M. Rousseau est déjà très engagé dans les enjeux de démocratie locale, notamment à titre de président du Comité de citoyens du Vieux-Québec. Selon lui, le problème à Québec est que la Ville est « juge et partie » en matière de consultation, tandis que Montréal s’est dotée d’un organisme neutre avec l’Office de consultation publique. À ses yeux, les consultations actuellement faites dans la capitale sont surtout des « entreprises de justification » des projets.

Améliorer les consultations

Pendant ce temps, l’administration Labeaume dit vouloir améliorer sa façon de consulter. La Ville vient à ce titre de donner un contrat à l’Institut du Nouveau Monde pour qu’il évalue son modèle de participation citoyenne et lui fasse des suggestions. Le maire Labeaume s’appuie à cet égard sur le Rapport L’Allier (2010), dans lequel l’ex-maire Jean-Paul L’Allier recommandait l’abolition des référendums, mais aussi « l’ajout d’un mode de consultation amélioré ».

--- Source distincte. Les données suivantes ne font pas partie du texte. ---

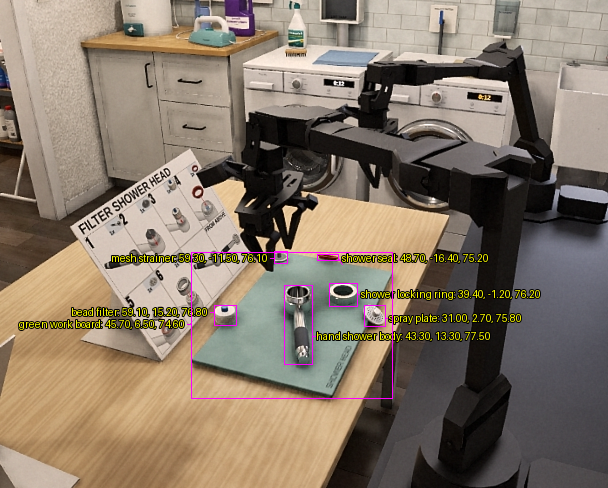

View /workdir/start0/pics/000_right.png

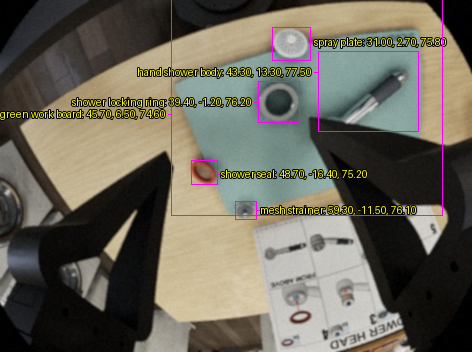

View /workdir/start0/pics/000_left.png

« On consulte maintenant beaucoup en amont, a ajouté la vice-présidente du comité exécutif Julie Lemieux. On a fait des séminaires Web, des sondages en ligne, des groupes de discussion. Je pense qu’on a beaucoup amélioré nos processus, puis on a l’impression que l’INM va pouvoir nous le confirmer aussi, mais on est conscients qu’il y a place à l’amélioration. »

Selon le maire, les référendums et les conseils de quartier ne jouent pas leur rôle et sont devenus des foyers d’opposants. « Quand il y a eu des référendums à Québec, généralement, c’était des organisateurs politiques qui dirigeaient ça, parce qu’il y avait des intérêts politiques là-dedans », disait-il le 29 août. « C’est toujours le même monde. Ça fait beaucoup de bruit parce qu’ils sont habiles avec vous autres [les médias]. Ils sont en haute ville puis ils sont scolarisés, mais si tu fais une consultation à Neufchâtel, t’as pas beaucoup de monde… c’est ces gens-là qu’on voudrait voir plus participer. »

 

2 commentaires
  • Jean Lacoursière - Abonné 6 septembre 2016 06 h 39

    Étonnante aversion envers le référendum

    En soi, je considère aberrant que des élus veuillent abolir la possibilité pour les citoyens de déclencher des référendums sur l'urbanisme. Laisser le peuple trancher: n'est-ce pas dans certains cas la façon la plus facile de gouverner? Si cet outil démocratique a des défauts dans sa forme actuelle, qu'on en débatte, mais l'abolir? Au profit de qui?

    Le dernier paragraphe de l'article offre, et cela de sa propre bouche, une fenêtre sur la pensée politique du maire de Québec. Offrons-lui notre empathie, c'est vrai que la participation de citoyens scolarisés à la vie démocratique, ça doit être vraiment chiant. Participation souvent bénévole, en plus... .

    • Francois Cossette - Inscrit 6 septembre 2016 14 h 35

      On veut l'avis des citoyens quand ils sont d'accord avec les projets jamais le contraire.